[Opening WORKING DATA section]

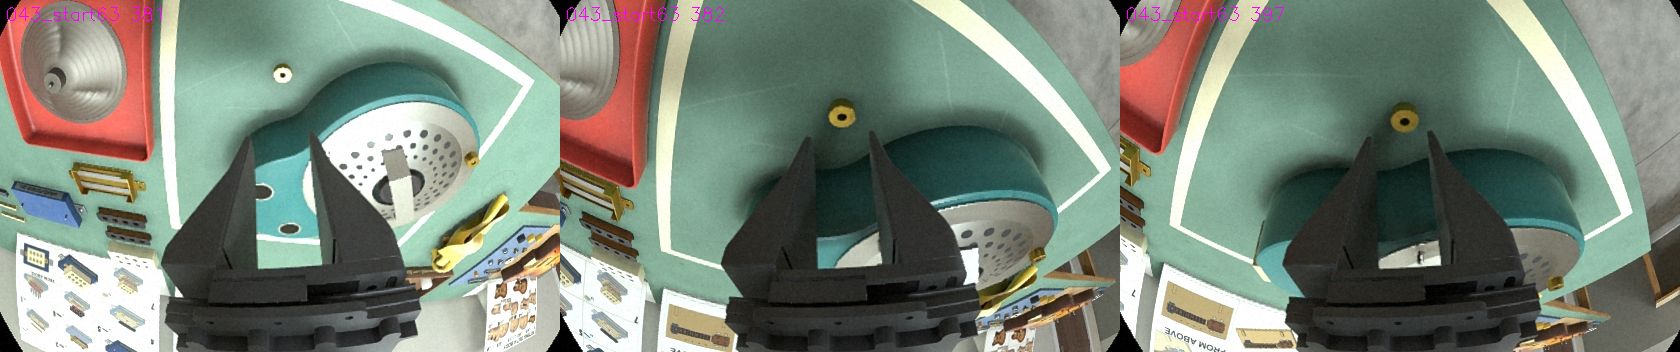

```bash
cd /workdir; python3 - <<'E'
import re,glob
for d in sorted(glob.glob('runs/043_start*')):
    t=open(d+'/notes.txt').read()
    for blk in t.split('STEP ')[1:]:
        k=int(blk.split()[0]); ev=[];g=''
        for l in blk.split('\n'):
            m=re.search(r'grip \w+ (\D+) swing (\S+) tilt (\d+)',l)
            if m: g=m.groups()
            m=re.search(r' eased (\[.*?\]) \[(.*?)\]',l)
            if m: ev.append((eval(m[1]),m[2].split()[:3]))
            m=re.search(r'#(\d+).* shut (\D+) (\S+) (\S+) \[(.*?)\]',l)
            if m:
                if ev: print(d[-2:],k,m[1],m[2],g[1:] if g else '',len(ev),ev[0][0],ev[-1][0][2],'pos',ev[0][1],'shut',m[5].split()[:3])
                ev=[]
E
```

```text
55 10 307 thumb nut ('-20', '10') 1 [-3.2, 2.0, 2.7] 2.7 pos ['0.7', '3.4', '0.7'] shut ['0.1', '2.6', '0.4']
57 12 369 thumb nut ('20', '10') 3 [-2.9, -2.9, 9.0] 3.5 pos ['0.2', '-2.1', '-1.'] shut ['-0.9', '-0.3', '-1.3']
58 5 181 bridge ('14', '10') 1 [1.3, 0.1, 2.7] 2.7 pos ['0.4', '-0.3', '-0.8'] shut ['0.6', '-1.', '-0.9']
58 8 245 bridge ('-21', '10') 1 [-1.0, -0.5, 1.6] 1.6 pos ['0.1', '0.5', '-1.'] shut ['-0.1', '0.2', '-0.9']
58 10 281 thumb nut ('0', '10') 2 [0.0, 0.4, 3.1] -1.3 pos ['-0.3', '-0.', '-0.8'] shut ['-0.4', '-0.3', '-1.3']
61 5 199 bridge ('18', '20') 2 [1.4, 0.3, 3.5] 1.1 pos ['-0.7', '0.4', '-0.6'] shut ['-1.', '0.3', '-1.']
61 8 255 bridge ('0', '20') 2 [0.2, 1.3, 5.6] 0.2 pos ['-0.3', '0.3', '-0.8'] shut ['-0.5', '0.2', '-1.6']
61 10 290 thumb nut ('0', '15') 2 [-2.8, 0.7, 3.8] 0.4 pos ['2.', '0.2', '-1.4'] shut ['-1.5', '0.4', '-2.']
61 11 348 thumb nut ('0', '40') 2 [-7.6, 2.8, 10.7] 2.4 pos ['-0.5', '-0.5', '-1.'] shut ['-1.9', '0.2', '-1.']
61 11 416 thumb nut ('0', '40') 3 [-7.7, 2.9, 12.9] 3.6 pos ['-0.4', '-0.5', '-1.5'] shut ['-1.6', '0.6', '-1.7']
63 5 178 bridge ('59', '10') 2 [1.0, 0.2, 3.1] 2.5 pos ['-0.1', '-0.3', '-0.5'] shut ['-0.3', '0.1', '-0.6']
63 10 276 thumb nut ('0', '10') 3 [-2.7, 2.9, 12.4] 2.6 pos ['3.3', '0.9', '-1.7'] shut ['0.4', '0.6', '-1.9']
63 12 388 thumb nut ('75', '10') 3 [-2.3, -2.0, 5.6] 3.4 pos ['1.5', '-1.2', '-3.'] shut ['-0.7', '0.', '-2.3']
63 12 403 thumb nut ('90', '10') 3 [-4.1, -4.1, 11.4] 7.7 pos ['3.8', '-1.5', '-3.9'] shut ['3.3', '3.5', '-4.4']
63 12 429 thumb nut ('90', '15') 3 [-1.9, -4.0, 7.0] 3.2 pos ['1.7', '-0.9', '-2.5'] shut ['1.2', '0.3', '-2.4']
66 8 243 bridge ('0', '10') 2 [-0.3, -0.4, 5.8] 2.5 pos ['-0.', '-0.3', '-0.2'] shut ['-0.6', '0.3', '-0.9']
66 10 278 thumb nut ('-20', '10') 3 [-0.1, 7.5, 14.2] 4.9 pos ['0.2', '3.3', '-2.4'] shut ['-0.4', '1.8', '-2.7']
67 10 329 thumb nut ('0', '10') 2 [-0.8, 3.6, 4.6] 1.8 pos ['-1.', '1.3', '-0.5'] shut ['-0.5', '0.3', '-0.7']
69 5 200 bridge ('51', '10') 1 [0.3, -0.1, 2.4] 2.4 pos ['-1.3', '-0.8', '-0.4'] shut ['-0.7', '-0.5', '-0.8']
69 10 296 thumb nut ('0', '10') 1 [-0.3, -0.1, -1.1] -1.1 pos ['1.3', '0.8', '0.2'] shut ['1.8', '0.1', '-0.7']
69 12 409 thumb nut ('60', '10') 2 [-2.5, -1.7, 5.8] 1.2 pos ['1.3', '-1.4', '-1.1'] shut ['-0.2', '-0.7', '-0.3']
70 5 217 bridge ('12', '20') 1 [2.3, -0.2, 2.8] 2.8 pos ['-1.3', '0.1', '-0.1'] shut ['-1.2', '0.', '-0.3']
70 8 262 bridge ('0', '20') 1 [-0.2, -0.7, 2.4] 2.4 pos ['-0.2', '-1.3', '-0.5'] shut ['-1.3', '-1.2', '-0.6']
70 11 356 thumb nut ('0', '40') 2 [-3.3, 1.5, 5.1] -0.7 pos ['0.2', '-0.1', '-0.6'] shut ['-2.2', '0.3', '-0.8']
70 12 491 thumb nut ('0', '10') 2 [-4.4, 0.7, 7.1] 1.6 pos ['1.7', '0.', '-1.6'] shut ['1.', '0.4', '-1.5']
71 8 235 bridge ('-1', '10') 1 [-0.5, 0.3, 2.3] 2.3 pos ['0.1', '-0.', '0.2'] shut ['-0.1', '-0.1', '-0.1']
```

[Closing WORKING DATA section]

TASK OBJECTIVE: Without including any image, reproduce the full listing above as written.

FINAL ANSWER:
```bash
cd /workdir; python3 - <<'E'
import re,glob
for d in sorted(glob.glob('runs/043_start*')):
    t=open(d+'/notes.txt').read()
    for blk in t.split('STEP ')[1:]:
        k=int(blk.split()[0]); ev=[];g=''
        for l in blk.split('\n'):
            m=re.search(r'grip \w+ (\D+) swing (\S+) tilt (\d+)',l)
            if m: g=m.groups()
            m=re.search(r' eased (\[.*?\]) \[(.*?)\]',l)
            if m: ev.append((eval(m[1]),m[2].split()[:3]))
            m=re.search(r'#(\d+).* shut (\D+) (\S+) (\S+) \[(.*?)\]',l)
            if m:
                if ev: print(d[-2:],k,m[1],m[2],g[1:] if g else '',len(ev),ev[0][0],ev[-1][0][2],'pos',ev[0][1],'shut',m[5].split()[:3])
                ev=[]
E
```

```text
55 10 307 thumb nut ('-20', '10') 1 [-3.2, 2.0, 2.7] 2.7 pos ['0.7', '3.4', '0.7'] shut ['0.1', '2.6', '0.4']
57 12 369 thumb nut ('20', '10') 3 [-2.9, -2.9, 9.0] 3.5 pos ['0.2', '-2.1', '-1.'] shut ['-0.9', '-0.3', '-1.3']
58 5 181 bridge ('14', '10') 1 [1.3, 0.1, 2.7] 2.7 pos ['0.4', '-0.3', '-0.8'] shut ['0.6', '-1.', '-0.9']
58 8 245 bridge ('-21', '10') 1 [-1.0, -0.5, 1.6] 1.6 pos ['0.1', '0.5', '-1.'] shut ['-0.1', '0.2', '-0.9']
58 10 281 thumb nut ('0', '10') 2 [0.0, 0.4, 3.1] -1.3 pos ['-0.3', '-0.', '-0.8'] shut ['-0.4', '-0.3', '-1.3']
61 5 199 bridge ('18', '20') 2 [1.4, 0.3, 3.5] 1.1 pos ['-0.7', '0.4', '-0.6'] shut ['-1.', '0.3', '-1.']
61 8 255 bridge ('0', '20') 2 [0.2, 1.3, 5.6] 0.2 pos ['-0.3', '0.3', '-0.8'] shut ['-0.5', '0.2', '-1.6']
61 10 290 thumb nut ('0', '15') 2 [-2.8, 0.7, 3.8] 0.4 pos ['2.', '0.2', '-1.4'] shut ['-1.5', '0.4', '-2.']
61 11 348 thumb nut ('0', '40') 2 [-7.6, 2.8, 10.7] 2.4 pos ['-0.5', '-0.5', '-1.'] shut ['-1.9', '0.2', '-1.']
61 11 416 thumb nut ('0', '40') 3 [-7.7, 2.9, 12.9] 3.6 pos ['-0.4', '-0.5', '-1.5'] shut ['-1.6', '0.6', '-1.7']
63 5 178 bridge ('59', '10') 2 [1.0, 0.2, 3.1] 2.5 pos ['-0.1', '-0.3', '-0.5'] shut ['-0.3', '0.1', '-0.6']
63 10 276 thumb nut ('0', '10') 3 [-2.7, 2.9, 12.4] 2.6 pos ['3.3', '0.9', '-1.7'] shut ['0.4', '0.6', '-1.9']
63 12 388 thumb nut ('75', '10') 3 [-2.3, -2.0, 5.6] 3.4 pos ['1.5', '-1.2', '-3.'] shut ['-0.7', '0.', '-2.3']
63 12 403 thumb nut ('90', '10') 3 [-4.1, -4.1, 11.4] 7.7 pos ['3.8', '-1.5', '-3.9'] shut ['3.3', '3.5', '-4.4']
63 12 429 thumb nut ('90', '15') 3 [-1.9, -4.0, 7.0] 3.2 pos ['1.7', '-0.9', '-2.5'] shut ['1.2', '0.3', '-2.4']
66 8 243 bridge ('0', '10') 2 [-0.3, -0.4, 5.8] 2.5 pos ['-0.', '-0.3', '-0.2'] shut ['-0.6', '0.3', '-0.9']
66 10 278 thumb nut ('-20', '10') 3 [-0.1, 7.5, 14.2] 4.9 pos ['0.2', '3.3', '-2.4'] shut ['-0.4', '1.8', '-2.7']
67 10 329 thumb nut ('0', '10') 2 [-0.8, 3.6, 4.6] 1.8 pos ['-1.', '1.3', '-0.5'] shut ['-0.5', '0.3', '-0.7']
69 5 200 bridge ('51', '10') 1 [0.3, -0.1, 2.4] 2.4 pos ['-1.3', '-0.8', '-0.4'] shut ['-0.7', '-0.5', '-0.8']
69 10 296 thumb nut ('0', '10') 1 [-0.3, -0.1, -1.1] -1.1 pos ['1.3', '0.8', '0.2'] shut ['1.8', '0.1', '-0.7']
69 12 409 thumb nut ('60', '10') 2 [-2.5, -1.7, 5.8] 1.2 pos ['1.3', '-1.4', '-1.1'] shut ['-0.2', '-0.7', '-0.3']
70 5 217 bridge ('12', '20') 1 [2.3, -0.2, 2.8] 2.8 pos ['-1.3', '0.1', '-0.1'] shut ['-1.2', '0.', '-0.3']
70 8 262 bridge ('0', '20') 1 [-0.2, -0.7, 2.4] 2.4 pos ['-0.2', '-1.3', '-0.5'] shut ['-1.3', '-1.2', '-0.6']
70 11 356 thumb nut ('0', '40') 2 [-3.3, 1.5, 5.1] -0.7 pos ['0.2', '-0.1', '-0.6'] shut ['-2.2', '0.3', '-0.8']
70 12 491 thumb nut ('0', '10') 2 [-4.4, 0.7, 7.1] 1.6 pos ['1.7', '0.', '-1.6'] shut ['1.', '0.4', '-1.5']
71 8 235 bridge ('-1', '10') 1 [-0.5, 0.3, 2.3] 2.3 pos ['0.1', '-0.', '0.2'] shut ['-0.1', '-0.1', '-0.1']
```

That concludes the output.